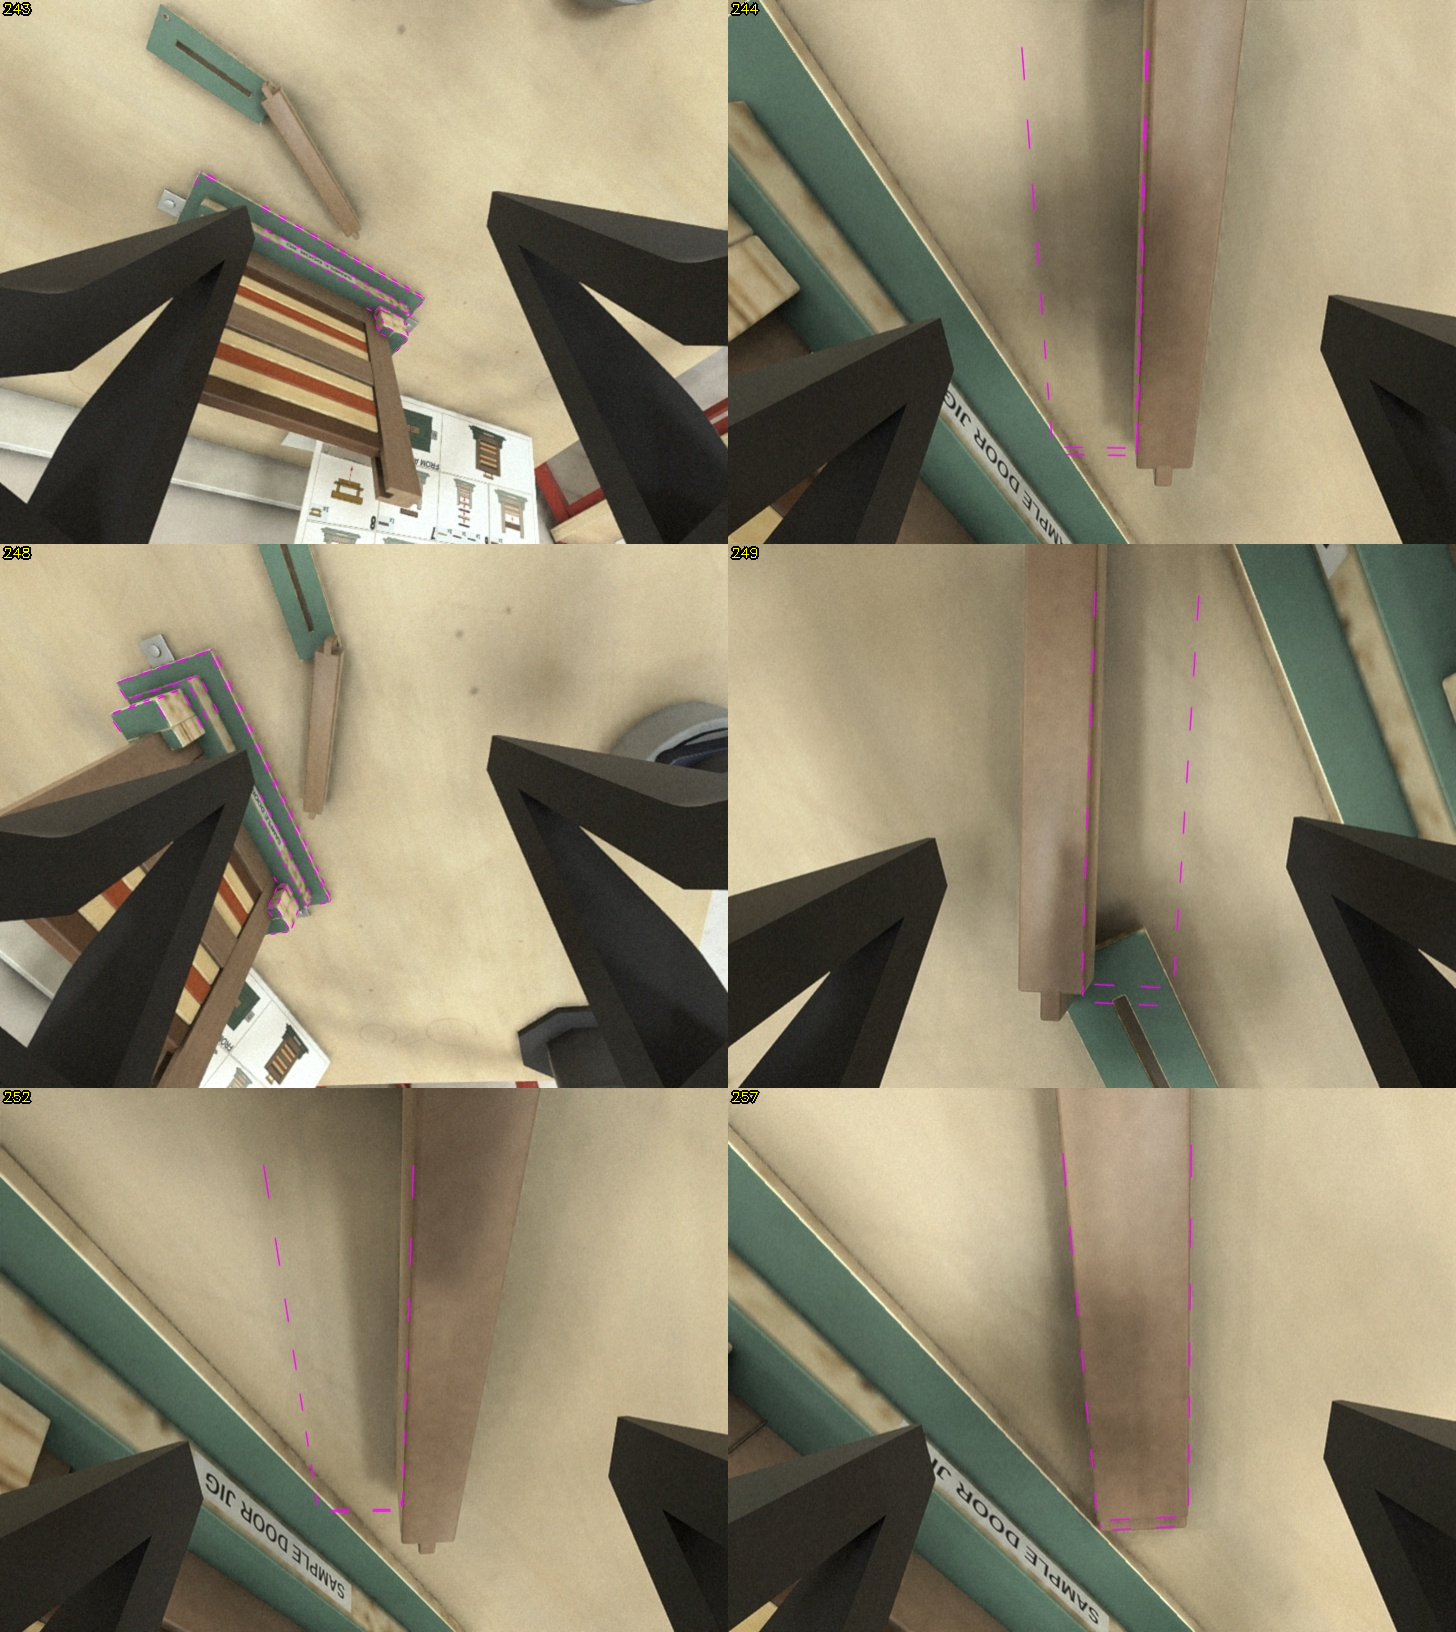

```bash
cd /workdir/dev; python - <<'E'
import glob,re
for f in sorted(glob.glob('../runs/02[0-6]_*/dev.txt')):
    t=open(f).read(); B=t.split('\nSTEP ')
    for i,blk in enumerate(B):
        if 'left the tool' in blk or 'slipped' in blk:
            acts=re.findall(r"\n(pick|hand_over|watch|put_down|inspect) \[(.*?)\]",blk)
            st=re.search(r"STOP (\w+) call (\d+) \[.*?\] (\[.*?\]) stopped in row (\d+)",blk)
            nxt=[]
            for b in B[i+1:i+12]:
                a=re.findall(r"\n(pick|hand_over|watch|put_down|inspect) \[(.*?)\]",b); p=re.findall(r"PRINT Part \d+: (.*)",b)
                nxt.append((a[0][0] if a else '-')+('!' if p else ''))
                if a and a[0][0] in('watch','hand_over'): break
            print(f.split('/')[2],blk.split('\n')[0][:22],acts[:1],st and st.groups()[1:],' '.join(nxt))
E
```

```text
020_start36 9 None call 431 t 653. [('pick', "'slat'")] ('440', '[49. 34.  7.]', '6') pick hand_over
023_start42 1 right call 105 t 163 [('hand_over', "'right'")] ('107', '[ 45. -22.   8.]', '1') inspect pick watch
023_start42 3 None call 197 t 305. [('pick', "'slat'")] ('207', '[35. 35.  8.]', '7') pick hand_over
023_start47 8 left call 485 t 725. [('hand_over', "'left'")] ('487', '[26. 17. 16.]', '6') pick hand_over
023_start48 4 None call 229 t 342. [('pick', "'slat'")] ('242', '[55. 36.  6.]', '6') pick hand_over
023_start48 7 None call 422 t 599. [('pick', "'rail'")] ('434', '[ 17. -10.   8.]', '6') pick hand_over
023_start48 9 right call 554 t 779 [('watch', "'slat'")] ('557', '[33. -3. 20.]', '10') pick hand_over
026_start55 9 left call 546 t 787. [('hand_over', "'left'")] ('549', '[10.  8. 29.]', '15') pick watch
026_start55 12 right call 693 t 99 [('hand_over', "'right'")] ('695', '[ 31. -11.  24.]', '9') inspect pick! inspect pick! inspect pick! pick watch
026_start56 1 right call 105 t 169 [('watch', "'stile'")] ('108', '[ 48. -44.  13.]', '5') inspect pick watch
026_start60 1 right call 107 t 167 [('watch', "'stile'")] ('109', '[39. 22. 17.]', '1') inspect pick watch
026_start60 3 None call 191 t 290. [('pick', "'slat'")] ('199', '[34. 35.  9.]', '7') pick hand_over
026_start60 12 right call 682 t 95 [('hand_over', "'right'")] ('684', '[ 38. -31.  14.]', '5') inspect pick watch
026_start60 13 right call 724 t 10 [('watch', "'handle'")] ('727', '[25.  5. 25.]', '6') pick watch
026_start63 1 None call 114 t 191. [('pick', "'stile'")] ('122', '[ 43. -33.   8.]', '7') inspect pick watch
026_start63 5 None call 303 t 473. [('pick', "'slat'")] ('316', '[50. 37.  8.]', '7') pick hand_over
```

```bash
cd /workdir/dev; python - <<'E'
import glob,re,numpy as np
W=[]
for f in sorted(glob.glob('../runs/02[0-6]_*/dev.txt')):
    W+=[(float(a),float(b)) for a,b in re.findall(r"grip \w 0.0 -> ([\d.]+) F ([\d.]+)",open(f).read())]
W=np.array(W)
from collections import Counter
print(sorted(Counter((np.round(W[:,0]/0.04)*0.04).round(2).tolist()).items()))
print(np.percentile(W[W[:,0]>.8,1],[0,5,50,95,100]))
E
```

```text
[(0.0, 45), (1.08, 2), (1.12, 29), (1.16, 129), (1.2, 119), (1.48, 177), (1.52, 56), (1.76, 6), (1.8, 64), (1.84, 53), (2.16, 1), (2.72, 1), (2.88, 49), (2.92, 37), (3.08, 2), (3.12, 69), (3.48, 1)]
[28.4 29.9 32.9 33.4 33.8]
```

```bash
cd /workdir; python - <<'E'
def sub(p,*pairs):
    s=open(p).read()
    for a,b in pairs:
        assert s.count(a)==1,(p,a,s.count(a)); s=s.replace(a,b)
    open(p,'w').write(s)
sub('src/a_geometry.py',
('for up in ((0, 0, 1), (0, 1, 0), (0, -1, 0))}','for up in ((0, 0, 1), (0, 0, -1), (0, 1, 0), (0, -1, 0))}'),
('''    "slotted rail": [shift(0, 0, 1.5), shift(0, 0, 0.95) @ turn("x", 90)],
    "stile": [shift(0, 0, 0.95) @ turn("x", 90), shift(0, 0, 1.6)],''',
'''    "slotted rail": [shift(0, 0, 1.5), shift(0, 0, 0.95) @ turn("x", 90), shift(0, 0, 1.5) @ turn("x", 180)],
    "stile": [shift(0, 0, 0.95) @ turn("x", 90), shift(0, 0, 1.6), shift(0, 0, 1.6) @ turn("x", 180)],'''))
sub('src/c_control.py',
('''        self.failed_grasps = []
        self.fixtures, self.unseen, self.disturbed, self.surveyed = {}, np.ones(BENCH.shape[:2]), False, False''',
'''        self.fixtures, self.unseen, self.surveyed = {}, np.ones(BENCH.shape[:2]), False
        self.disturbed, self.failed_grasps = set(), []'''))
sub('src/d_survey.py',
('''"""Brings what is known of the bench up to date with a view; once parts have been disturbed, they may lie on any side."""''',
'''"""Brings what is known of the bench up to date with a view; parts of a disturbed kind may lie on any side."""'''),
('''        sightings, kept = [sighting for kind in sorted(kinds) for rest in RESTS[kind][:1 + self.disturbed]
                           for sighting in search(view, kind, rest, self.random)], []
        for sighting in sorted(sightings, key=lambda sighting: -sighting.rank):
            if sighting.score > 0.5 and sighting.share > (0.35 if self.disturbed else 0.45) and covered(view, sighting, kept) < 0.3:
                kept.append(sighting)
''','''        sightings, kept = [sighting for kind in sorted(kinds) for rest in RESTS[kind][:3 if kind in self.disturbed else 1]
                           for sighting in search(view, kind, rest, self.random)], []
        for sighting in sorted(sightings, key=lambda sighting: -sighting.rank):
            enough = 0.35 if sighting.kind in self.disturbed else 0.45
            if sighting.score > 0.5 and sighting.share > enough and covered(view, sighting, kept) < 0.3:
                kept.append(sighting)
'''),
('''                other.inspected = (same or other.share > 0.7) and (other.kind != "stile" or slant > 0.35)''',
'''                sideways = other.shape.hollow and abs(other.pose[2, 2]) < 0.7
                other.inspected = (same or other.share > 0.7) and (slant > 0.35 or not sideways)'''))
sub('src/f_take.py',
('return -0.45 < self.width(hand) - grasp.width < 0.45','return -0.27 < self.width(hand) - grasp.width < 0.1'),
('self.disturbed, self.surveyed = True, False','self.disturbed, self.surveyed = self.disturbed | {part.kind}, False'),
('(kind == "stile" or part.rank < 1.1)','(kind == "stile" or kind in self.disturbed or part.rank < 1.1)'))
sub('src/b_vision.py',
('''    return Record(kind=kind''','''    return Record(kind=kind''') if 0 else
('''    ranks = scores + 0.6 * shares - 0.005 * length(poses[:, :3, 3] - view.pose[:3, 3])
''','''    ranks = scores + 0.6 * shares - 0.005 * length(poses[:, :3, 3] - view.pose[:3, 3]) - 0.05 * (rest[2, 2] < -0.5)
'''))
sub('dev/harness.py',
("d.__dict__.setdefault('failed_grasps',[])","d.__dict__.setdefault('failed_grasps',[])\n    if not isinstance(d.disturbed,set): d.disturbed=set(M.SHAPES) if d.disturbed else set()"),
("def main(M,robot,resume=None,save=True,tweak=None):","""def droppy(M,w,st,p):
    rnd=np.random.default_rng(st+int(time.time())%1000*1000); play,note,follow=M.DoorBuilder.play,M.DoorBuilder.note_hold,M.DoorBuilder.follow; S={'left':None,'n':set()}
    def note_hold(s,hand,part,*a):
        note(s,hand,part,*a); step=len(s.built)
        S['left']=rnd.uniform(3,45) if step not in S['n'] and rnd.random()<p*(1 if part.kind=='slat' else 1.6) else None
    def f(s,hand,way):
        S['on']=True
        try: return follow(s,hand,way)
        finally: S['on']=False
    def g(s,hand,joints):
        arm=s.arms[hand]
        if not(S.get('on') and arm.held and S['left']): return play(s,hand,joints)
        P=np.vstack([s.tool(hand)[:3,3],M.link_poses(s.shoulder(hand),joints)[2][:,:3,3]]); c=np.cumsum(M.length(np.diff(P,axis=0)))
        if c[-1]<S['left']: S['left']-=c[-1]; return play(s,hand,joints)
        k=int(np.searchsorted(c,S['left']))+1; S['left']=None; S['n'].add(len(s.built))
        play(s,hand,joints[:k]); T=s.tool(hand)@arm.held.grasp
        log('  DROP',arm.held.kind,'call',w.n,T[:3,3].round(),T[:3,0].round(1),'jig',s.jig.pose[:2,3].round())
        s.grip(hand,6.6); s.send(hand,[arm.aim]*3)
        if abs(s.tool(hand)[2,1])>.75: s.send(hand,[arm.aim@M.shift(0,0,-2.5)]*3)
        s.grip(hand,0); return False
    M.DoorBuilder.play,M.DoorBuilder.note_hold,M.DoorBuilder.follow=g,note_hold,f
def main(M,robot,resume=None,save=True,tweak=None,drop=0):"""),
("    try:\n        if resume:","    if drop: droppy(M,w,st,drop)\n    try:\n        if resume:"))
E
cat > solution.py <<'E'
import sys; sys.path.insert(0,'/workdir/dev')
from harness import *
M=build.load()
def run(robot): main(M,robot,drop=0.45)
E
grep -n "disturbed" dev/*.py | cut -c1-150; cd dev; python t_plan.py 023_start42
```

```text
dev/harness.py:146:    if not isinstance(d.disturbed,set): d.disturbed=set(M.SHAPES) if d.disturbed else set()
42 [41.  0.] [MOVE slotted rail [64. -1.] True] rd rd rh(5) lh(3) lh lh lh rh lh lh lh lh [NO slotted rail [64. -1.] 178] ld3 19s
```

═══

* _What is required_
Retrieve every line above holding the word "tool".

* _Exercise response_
        if 'left the tool' in blk or 'slipped' in blk:
        P=np.vstack([s.tool(hand)[:3,3],M.link_poses(s.shoulder(hand),joints)[2][:,:3,3]]); c=np.cumsum(M.length(np.diff(P,axis=0)))
        play(s,hand,joints[:k]); T=s.tool(hand)@arm.held.grasp
        if abs(s.tool(hand)[2,1])>.75: s.send(hand,[arm.aim@M.shift(0,0,-2.5)]*3)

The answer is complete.